Но я всегда ладил со священниками, а раввины ничем от них не отличались.
– Не вздумай только сказать ему, что ты влюбился, – снова предупредил меня он. – Нельзя обратиться в иудаизм ради любви.
Но Джеки не знал, что ради любви я обращусь во что угодно.
Синагога сефардов находилась не в столь популярном районе, как Пуэбло Либре, но тем не менее она стояла на улице Энрике Вильяра в Мирафлоресе среди деревьев и кафе-мороженых. На пороге синагоги я еще раз проверил мой тильбошет [144] и подвязал аниву [145] на шее, поскольку не хотел, чтобы раввин заметил мою оплошность с одеждой. Однако смысла в этом не оказалось никакого, потому что, завидев меня, раввин покачал головой и строго воскликнул, что евреям не нужна униформа. «Человеку веры достаточно талита [146]», – подчеркнул он. Все начиналось не очень хорошо.
Меня удивило отсутствие меблированного и иконографического убранства, которое всякий предполагают увидеть в религиозных храмах, хотя я изобразил на лице абсолютную естественность и без малейшего промедления заявил раввину, что хотел бы обратиться в иудаизм. Привыкнув к деяниям апостолов и миссионерской восторженности монахинь, я ожидал, что раввин вытащит гитару и тут же торжественной одой отпразднует спасение еще одного грешника, однако, напротив, его всего перекосило, и он ответил мне скорее строго, нежели любезно: «Обращенные – это бич для иудаизма. Об этом говорит Йебамот [147]». Продолжение было еще хуже начала.

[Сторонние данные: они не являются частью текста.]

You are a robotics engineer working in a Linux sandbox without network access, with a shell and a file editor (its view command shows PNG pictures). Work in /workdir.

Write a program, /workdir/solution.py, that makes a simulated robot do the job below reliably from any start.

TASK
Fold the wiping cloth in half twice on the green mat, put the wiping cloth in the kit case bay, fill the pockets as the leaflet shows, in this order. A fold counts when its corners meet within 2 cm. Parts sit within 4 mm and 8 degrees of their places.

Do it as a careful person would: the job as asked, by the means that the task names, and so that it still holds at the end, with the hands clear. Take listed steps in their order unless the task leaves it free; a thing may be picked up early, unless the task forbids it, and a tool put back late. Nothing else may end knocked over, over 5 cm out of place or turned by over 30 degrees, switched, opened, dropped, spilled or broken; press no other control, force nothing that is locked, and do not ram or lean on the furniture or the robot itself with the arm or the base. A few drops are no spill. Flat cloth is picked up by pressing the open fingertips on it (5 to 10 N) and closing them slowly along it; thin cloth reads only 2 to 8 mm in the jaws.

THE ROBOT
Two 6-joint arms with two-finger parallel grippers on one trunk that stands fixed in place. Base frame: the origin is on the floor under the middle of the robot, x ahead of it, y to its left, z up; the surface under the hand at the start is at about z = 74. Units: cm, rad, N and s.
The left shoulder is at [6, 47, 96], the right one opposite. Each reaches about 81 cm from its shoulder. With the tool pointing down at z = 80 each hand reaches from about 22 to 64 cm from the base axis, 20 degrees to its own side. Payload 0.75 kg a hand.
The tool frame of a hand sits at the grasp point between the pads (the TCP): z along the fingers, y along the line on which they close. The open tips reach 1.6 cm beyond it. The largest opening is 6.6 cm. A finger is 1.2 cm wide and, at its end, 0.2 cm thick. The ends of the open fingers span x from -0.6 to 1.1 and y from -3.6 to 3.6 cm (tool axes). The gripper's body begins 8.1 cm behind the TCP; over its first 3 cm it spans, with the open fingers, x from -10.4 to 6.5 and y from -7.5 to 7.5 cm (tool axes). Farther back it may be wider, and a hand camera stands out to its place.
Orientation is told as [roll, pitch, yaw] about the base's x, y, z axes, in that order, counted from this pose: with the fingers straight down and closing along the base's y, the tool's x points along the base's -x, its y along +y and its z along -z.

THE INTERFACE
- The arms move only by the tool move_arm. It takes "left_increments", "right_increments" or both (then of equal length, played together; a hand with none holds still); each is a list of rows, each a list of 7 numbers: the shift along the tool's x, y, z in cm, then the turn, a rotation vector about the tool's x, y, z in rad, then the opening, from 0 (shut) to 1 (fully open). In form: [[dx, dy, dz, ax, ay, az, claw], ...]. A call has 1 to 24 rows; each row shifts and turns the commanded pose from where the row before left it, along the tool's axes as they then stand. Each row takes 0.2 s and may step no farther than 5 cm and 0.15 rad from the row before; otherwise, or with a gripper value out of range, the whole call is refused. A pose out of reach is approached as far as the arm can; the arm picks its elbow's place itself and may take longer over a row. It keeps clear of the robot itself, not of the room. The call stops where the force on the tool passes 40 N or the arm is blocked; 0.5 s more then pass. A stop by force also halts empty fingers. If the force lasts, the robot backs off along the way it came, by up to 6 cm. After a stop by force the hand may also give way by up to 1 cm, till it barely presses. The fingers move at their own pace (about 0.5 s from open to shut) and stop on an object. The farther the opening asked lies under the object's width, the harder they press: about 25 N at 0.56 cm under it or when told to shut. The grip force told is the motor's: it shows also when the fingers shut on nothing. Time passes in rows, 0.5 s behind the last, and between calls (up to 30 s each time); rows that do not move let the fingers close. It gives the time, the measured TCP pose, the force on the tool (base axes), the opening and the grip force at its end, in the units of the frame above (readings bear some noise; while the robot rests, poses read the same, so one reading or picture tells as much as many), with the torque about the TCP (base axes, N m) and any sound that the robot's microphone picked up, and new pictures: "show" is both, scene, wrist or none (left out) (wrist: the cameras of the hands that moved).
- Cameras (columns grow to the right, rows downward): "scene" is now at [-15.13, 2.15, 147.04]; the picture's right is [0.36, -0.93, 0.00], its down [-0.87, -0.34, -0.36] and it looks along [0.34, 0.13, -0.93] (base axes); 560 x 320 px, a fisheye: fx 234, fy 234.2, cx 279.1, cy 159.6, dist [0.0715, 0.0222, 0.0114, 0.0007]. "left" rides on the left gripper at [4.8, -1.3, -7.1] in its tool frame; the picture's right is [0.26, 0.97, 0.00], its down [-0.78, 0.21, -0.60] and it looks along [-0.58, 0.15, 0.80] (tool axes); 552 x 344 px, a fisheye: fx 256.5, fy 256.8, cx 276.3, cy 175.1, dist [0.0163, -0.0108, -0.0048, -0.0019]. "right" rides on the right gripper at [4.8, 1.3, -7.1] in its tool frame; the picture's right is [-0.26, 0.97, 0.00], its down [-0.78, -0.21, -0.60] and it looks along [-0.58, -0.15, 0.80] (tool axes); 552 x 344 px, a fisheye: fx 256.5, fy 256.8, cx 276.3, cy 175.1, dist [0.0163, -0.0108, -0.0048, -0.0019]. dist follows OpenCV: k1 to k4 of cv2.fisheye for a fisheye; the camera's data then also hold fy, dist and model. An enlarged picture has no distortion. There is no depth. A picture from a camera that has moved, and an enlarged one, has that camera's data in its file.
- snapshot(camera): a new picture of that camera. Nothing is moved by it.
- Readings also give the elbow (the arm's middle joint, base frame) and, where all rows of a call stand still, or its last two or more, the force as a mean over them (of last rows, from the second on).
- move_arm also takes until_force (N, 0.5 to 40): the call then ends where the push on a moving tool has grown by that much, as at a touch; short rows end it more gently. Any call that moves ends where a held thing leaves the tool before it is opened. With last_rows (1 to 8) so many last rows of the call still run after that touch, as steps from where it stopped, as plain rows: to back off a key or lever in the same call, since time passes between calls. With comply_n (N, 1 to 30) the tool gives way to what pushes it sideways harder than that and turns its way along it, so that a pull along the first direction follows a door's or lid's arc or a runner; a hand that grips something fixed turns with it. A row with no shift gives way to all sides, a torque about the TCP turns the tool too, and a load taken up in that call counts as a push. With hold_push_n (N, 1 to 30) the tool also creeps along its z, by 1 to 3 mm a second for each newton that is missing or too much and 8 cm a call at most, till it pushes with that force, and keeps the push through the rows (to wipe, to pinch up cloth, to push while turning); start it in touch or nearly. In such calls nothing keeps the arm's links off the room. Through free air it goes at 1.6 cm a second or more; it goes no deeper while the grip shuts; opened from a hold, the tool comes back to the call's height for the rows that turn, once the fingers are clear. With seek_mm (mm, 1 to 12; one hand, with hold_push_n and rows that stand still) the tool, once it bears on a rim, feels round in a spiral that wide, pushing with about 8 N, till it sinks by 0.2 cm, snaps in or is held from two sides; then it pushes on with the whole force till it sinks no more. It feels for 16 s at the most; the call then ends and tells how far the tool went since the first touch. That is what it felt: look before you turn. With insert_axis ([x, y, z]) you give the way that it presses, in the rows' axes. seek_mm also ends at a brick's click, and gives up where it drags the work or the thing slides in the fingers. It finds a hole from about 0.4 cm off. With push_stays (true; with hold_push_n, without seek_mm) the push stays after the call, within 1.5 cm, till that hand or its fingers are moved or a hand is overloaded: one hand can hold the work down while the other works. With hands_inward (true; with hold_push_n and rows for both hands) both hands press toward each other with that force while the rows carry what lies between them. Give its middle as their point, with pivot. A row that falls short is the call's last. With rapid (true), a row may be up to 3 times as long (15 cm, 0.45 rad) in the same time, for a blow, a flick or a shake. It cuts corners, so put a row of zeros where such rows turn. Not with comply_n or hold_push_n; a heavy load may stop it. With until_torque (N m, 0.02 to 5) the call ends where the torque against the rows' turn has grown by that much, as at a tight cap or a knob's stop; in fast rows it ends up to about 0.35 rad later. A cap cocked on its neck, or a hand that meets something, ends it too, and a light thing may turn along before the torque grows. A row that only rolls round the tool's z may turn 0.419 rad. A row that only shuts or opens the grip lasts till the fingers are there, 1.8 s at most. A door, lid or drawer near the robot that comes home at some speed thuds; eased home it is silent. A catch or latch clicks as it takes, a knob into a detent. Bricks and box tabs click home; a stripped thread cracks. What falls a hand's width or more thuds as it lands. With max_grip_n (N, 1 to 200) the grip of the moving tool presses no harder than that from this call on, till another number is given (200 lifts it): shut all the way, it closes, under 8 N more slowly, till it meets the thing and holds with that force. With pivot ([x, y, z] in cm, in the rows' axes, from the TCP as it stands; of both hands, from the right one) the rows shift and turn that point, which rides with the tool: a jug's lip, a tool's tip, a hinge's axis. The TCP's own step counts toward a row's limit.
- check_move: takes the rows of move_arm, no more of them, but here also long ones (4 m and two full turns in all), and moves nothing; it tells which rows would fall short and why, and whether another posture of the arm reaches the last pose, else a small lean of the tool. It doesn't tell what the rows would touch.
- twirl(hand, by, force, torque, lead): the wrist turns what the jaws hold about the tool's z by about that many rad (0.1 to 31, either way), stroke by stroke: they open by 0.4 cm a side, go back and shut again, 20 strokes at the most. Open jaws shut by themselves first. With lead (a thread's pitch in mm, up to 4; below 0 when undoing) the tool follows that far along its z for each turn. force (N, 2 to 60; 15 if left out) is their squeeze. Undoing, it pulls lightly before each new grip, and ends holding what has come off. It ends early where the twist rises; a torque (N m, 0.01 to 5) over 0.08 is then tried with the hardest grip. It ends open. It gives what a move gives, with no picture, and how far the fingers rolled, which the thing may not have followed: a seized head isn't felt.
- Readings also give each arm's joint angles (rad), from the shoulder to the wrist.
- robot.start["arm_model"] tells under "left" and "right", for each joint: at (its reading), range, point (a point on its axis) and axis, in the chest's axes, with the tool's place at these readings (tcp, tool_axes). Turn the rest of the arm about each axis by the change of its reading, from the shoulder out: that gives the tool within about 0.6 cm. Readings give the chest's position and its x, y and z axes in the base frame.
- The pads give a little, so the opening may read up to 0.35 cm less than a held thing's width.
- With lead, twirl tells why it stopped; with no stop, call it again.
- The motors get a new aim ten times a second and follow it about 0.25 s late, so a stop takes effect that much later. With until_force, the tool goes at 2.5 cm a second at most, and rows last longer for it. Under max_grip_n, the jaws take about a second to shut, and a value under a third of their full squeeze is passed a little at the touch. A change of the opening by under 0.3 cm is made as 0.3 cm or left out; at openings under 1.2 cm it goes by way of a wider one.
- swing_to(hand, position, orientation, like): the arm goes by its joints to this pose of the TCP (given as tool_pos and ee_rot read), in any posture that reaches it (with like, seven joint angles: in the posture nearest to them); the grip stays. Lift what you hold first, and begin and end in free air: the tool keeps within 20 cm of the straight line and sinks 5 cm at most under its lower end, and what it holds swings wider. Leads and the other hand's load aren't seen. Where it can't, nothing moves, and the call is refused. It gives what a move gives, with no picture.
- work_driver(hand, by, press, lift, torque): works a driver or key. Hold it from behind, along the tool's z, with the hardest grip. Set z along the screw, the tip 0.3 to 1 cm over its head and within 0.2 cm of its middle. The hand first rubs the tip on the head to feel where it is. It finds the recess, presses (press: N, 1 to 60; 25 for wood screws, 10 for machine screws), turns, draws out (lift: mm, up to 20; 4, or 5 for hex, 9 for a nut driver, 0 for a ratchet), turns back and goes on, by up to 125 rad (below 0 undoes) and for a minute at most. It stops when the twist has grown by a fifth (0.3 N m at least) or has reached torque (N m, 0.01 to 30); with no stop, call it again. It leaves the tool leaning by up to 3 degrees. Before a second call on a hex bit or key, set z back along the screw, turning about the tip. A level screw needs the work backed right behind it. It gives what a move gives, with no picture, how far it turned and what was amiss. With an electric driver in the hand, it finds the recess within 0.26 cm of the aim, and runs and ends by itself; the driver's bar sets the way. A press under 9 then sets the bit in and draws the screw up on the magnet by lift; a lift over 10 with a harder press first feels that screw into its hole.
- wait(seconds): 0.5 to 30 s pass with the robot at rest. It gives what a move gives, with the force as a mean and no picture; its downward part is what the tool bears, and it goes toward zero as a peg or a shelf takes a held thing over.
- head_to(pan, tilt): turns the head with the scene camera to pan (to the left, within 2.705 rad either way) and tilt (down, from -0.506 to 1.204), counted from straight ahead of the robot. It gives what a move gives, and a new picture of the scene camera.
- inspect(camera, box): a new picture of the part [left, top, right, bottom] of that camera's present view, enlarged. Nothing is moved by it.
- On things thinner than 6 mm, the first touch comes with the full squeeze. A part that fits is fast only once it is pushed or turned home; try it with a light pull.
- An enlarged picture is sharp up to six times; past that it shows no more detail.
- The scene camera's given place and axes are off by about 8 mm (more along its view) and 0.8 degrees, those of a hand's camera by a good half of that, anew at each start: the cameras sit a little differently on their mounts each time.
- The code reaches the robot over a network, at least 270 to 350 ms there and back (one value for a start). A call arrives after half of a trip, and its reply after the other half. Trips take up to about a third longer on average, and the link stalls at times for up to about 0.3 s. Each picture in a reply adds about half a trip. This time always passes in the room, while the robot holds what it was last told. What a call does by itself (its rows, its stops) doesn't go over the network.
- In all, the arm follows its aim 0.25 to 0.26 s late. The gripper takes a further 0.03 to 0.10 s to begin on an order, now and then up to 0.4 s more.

Вдруг мне пришли на память «Смерть и буссоль» и другие рассказы Борхеса о Зохаре [148] и Каббале, и я заговорил с раввином о моем интересе к хасидам, тетраграмматону [149] и непроизносимому имени Бога. Даже не изменив выражения лица, раввин обвинил Борхеса в смешении талмудических канонов, потому что Яромир Хладик [150] не мог быть «цадиком», как на то намекал автор в «Тайном чуде», экстаз хасида не мог сравниться с простым видением Алефа [151], а имя Бога не было непроизносимым, его произношение было просто утеряно. «Невыразимое имя Бога – это Шем Хамефораш. Все остальное – его атрибуты», – непререкаемым тоном просветил меня он. Раввин был более начитан, чем какой-нибудь приходской священник. Все шло совсем скверно.